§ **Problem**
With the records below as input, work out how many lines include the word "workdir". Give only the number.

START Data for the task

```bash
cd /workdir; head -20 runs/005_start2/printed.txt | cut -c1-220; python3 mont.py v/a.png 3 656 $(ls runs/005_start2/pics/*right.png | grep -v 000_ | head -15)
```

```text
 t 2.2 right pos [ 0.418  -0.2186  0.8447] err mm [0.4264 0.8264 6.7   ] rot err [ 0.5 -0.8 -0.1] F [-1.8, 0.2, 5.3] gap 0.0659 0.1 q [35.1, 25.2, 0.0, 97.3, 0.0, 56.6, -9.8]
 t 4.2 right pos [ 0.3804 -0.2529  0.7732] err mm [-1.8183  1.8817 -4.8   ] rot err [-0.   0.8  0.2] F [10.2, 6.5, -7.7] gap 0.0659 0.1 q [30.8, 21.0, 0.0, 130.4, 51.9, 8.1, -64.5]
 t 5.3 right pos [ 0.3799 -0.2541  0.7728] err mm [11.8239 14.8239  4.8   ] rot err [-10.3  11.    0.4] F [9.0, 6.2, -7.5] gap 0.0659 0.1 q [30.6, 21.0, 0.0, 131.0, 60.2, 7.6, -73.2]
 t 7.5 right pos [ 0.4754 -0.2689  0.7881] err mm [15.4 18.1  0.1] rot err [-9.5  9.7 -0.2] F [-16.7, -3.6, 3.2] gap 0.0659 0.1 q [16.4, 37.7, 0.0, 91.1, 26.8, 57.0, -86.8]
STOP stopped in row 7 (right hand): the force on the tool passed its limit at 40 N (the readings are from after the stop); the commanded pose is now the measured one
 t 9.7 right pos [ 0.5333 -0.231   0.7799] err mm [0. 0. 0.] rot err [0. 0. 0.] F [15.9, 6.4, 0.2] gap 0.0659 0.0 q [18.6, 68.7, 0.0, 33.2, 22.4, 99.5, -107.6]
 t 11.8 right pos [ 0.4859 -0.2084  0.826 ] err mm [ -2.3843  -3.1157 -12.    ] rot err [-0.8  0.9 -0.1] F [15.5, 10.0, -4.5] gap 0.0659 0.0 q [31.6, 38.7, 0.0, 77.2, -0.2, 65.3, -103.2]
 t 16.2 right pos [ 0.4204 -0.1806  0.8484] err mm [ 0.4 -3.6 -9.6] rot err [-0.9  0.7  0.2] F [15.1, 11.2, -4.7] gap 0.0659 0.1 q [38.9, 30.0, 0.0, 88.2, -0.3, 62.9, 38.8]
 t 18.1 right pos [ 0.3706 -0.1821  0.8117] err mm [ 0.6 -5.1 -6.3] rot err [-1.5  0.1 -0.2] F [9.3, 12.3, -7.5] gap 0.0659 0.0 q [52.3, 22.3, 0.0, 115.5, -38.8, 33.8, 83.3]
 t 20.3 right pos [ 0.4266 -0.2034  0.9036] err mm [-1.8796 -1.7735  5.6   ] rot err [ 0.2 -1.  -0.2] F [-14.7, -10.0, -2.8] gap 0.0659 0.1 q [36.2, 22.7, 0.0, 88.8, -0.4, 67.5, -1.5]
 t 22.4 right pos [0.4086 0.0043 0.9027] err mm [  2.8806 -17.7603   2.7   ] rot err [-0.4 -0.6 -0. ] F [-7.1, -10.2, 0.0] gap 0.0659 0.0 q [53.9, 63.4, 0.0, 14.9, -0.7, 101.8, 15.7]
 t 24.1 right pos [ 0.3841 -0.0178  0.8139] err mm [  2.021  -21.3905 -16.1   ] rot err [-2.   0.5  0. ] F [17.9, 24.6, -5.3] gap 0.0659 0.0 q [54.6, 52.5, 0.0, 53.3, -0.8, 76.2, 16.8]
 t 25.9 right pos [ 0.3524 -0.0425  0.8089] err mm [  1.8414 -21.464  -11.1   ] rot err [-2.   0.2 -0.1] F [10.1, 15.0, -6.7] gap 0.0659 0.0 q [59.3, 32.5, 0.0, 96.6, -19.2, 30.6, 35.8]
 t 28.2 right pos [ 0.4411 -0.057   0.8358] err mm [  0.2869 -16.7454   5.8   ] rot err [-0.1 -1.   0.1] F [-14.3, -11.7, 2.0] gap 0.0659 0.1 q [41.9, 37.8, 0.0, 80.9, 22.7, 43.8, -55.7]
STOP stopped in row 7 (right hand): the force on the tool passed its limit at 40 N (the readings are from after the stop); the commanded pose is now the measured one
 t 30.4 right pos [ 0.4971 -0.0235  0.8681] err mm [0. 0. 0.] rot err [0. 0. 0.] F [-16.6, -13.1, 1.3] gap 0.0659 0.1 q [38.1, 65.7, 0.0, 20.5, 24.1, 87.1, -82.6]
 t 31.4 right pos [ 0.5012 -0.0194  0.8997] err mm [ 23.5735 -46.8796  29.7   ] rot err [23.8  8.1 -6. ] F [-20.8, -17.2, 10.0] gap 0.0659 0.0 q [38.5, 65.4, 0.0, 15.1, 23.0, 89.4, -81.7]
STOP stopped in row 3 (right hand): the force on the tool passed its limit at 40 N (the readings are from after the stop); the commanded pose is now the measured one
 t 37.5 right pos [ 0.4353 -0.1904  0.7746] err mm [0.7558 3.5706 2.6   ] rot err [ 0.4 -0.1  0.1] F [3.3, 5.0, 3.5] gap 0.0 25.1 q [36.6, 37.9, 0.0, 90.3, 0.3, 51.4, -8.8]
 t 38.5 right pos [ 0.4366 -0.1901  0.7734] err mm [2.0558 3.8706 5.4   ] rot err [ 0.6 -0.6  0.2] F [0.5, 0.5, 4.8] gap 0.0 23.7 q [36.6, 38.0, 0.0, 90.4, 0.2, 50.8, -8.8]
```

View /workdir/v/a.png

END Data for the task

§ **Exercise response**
2